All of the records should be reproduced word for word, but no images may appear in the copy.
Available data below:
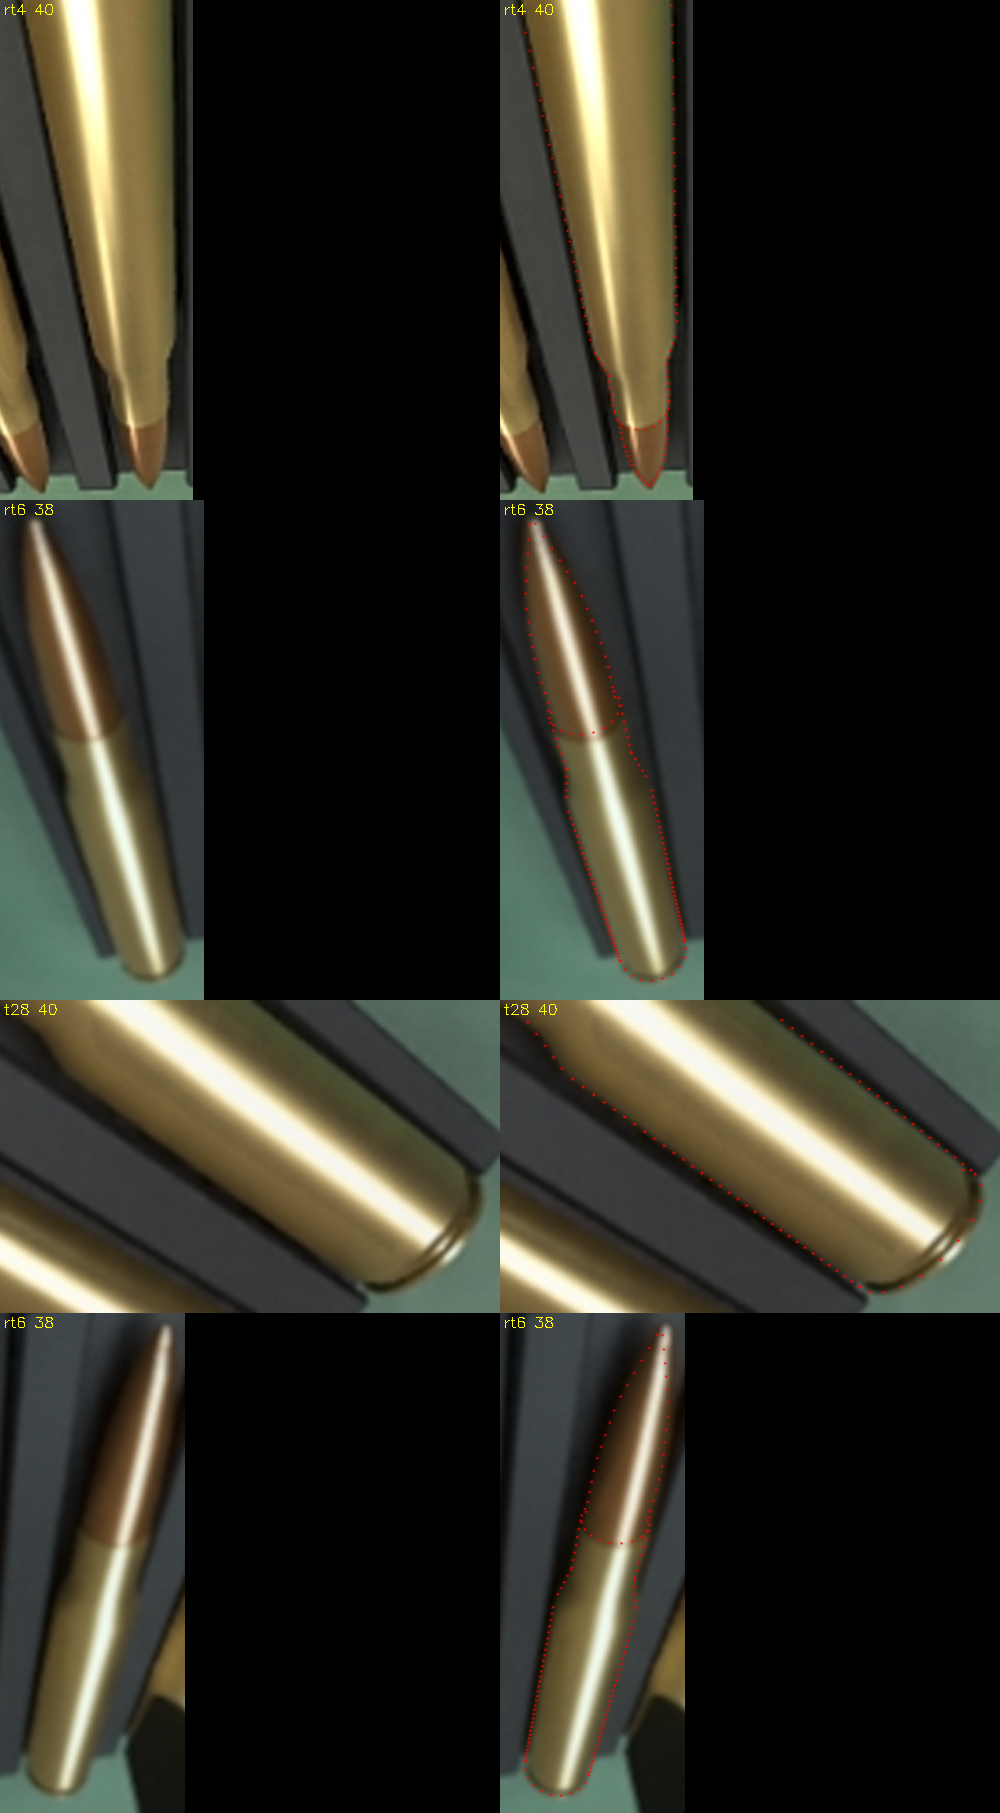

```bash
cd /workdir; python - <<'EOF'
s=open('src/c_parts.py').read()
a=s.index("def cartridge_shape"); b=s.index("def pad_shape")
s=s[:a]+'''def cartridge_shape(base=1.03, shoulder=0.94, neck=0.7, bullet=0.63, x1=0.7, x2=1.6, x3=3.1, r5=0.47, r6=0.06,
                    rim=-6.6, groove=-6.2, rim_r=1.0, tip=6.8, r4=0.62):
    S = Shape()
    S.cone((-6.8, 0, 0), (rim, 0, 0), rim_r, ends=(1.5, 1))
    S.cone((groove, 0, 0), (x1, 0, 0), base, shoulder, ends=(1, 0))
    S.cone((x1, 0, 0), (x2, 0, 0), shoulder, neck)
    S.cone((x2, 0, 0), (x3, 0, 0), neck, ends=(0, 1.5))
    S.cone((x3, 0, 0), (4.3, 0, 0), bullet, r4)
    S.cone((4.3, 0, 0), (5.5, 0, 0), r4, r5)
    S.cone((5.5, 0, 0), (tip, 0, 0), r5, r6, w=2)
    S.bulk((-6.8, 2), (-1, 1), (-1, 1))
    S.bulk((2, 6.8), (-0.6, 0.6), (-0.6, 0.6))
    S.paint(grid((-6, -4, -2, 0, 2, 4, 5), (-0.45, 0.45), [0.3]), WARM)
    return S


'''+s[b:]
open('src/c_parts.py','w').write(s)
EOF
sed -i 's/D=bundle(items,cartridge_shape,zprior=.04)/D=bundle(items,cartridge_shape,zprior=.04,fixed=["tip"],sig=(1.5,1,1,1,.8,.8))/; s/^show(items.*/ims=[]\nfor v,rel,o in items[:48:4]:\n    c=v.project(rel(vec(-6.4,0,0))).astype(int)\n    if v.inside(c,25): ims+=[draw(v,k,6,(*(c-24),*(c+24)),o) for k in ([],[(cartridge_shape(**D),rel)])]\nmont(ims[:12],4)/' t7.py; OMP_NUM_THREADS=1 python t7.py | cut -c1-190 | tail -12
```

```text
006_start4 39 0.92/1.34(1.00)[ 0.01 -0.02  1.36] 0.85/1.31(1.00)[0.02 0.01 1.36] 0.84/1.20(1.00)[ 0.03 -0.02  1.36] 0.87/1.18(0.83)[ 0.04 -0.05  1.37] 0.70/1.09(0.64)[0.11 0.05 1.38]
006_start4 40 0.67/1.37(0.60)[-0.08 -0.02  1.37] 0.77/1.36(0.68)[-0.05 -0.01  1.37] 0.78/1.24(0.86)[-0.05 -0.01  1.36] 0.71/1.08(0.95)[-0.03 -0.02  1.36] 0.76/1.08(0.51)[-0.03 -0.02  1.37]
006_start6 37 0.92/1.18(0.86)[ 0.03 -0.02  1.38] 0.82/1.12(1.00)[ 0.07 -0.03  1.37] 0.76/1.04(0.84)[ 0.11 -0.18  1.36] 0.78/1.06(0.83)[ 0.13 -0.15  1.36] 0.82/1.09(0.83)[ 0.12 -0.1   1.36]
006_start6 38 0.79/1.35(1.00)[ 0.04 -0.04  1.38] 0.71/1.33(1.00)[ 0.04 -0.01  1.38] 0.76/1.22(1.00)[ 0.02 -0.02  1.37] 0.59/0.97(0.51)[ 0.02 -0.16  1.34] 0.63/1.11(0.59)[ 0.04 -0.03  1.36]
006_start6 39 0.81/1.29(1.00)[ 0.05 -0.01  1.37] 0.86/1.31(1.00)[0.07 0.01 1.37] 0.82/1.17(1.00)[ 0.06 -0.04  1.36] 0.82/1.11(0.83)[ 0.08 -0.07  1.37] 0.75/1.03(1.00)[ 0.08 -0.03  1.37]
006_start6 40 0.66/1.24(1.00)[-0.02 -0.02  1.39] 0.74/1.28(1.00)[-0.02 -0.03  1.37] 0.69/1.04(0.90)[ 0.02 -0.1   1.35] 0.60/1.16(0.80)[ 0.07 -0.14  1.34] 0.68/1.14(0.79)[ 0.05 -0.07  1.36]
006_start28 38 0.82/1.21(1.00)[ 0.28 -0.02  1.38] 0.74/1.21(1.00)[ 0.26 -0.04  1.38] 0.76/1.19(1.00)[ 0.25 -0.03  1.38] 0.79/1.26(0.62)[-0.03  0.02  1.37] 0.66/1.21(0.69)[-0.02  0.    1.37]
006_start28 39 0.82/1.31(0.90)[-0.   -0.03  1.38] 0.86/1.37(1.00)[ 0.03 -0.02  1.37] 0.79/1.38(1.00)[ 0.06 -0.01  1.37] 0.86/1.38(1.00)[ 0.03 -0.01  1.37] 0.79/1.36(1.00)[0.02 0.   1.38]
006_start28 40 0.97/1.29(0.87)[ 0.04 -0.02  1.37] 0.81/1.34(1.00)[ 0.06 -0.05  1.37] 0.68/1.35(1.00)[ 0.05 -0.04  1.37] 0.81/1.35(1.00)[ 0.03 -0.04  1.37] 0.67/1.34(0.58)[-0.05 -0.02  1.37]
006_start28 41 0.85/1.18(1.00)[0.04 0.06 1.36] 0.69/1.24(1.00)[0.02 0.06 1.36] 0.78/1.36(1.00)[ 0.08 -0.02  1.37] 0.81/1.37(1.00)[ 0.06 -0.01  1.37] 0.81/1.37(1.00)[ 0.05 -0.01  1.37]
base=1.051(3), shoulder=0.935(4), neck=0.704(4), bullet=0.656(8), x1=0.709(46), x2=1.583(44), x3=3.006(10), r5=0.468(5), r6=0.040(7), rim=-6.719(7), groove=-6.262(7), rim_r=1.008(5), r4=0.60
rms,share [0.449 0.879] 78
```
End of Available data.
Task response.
```bash
cd /workdir; python - <<'EOF'
s=open('src/c_parts.py').read()
a=s.index("def cartridge_shape"); b=s.index("def pad_shape")
s=s[:a]+'''def cartridge_shape(base=1.03, shoulder=0.94, neck=0.7, bullet=0.63, x1=0.7, x2=1.6, x3=3.1, r5=0.47, r6=0.06,
                    rim=-6.6, groove=-6.2, rim_r=1.0, tip=6.8, r4=0.62):
    S = Shape()
    S.cone((-6.8, 0, 0), (rim, 0, 0), rim_r, ends=(1.5, 1))
    S.cone((groove, 0, 0), (x1, 0, 0), base, shoulder, ends=(1, 0))
    S.cone((x1, 0, 0), (x2, 0, 0), shoulder, neck)
    S.cone((x2, 0, 0), (x3, 0, 0), neck, ends=(0, 1.5))
    S.cone((x3, 0, 0), (4.3, 0, 0), bullet, r4)
    S.cone((4.3, 0, 0), (5.5, 0, 0), r4, r5)
    S.cone((5.5, 0, 0), (tip, 0, 0), r5, r6, w=2)
    S.bulk((-6.8, 2), (-1, 1), (-1, 1))
    S.bulk((2, 6.8), (-0.6, 0.6), (-0.6, 0.6))
    S.paint(grid((-6, -4, -2, 0, 2, 4, 5), (-0.45, 0.45), [0.3]), WARM)
    return S


'''+s[b:]
open('src/c_parts.py','w').write(s)
EOF
sed -i 's/D=bundle(items,cartridge_shape,zprior=.04)/D=bundle(items,cartridge_shape,zprior=.04,fixed=["tip"],sig=(1.5,1,1,1,.8,.8))/; s/^show(items.*/ims=[]\nfor v,rel,o in items[:48:4]:\n    c=v.project(rel(vec(-6.4,0,0))).astype(int)\n    if v.inside(c,25): ims+=[draw(v,k,6,(*(c-24),*(c+24)),o) for k in ([],[(cartridge_shape(**D),rel)])]\nmont(ims[:12],4)/' t7.py; OMP_NUM_THREADS=1 python t7.py | cut -c1-190 | tail -12
```

```text
006_start4 39 0.92/1.34(1.00)[ 0.01 -0.02  1.36] 0.85/1.31(1.00)[0.02 0.01 1.36] 0.84/1.20(1.00)[ 0.03 -0.02  1.36] 0.87/1.18(0.83)[ 0.04 -0.05  1.37] 0.70/1.09(0.64)[0.11 0.05 1.38]
006_start4 40 0.67/1.37(0.60)[-0.08 -0.02  1.37] 0.77/1.36(0.68)[-0.05 -0.01  1.37] 0.78/1.24(0.86)[-0.05 -0.01  1.36] 0.71/1.08(0.95)[-0.03 -0.02  1.36] 0.76/1.08(0.51)[-0.03 -0.02  1.37]
006_start6 37 0.92/1.18(0.86)[ 0.03 -0.02  1.38] 0.82/1.12(1.00)[ 0.07 -0.03  1.37] 0.76/1.04(0.84)[ 0.11 -0.18  1.36] 0.78/1.06(0.83)[ 0.13 -0.15  1.36] 0.82/1.09(0.83)[ 0.12 -0.1   1.36]
006_start6 38 0.79/1.35(1.00)[ 0.04 -0.04  1.38] 0.71/1.33(1.00)[ 0.04 -0.01  1.38] 0.76/1.22(1.00)[ 0.02 -0.02  1.37] 0.59/0.97(0.51)[ 0.02 -0.16  1.34] 0.63/1.11(0.59)[ 0.04 -0.03  1.36]
006_start6 39 0.81/1.29(1.00)[ 0.05 -0.01  1.37] 0.86/1.31(1.00)[0.07 0.01 1.37] 0.82/1.17(1.00)[ 0.06 -0.04  1.36] 0.82/1.11(0.83)[ 0.08 -0.07  1.37] 0.75/1.03(1.00)[ 0.08 -0.03  1.37]
006_start6 40 0.66/1.24(1.00)[-0.02 -0.02  1.39] 0.74/1.28(1.00)[-0.02 -0.03  1.37] 0.69/1.04(0.90)[ 0.02 -0.1   1.35] 0.60/1.16(0.80)[ 0.07 -0.14  1.34] 0.68/1.14(0.79)[ 0.05 -0.07  1.36]
006_start28 38 0.82/1.21(1.00)[ 0.28 -0.02  1.38] 0.74/1.21(1.00)[ 0.26 -0.04  1.38] 0.76/1.19(1.00)[ 0.25 -0.03  1.38] 0.79/1.26(0.62)[-0.03  0.02  1.37] 0.66/1.21(0.69)[-0.02  0.    1.37]
006_start28 39 0.82/1.31(0.90)[-0.   -0.03  1.38] 0.86/1.37(1.00)[ 0.03 -0.02  1.37] 0.79/1.38(1.00)[ 0.06 -0.01  1.37] 0.86/1.38(1.00)[ 0.03 -0.01  1.37] 0.79/1.36(1.00)[0.02 0.   1.38]
006_start28 40 0.97/1.29(0.87)[ 0.04 -0.02  1.37] 0.81/1.34(1.00)[ 0.06 -0.05  1.37] 0.68/1.35(1.00)[ 0.05 -0.04  1.37] 0.81/1.35(1.00)[ 0.03 -0.04  1.37] 0.67/1.34(0.58)[-0.05 -0.02  1.37]
006_start28 41 0.85/1.18(1.00)[0.04 0.06 1.36] 0.69/1.24(1.00)[0.02 0.06 1.36] 0.78/1.36(1.00)[ 0.08 -0.02  1.37] 0.81/1.37(1.00)[ 0.06 -0.01  1.37] 0.81/1.37(1.00)[ 0.05 -0.01  1.37]
base=1.051(3), shoulder=0.935(4), neck=0.704(4), bullet=0.656(8), x1=0.709(46), x2=1.583(44), x3=3.006(10), r5=0.468(5), r6=0.040(7), rim=-6.719(7), groove=-6.262(7), rim_r=1.008(5), r4=0.60
rms,share [0.449 0.879] 78
```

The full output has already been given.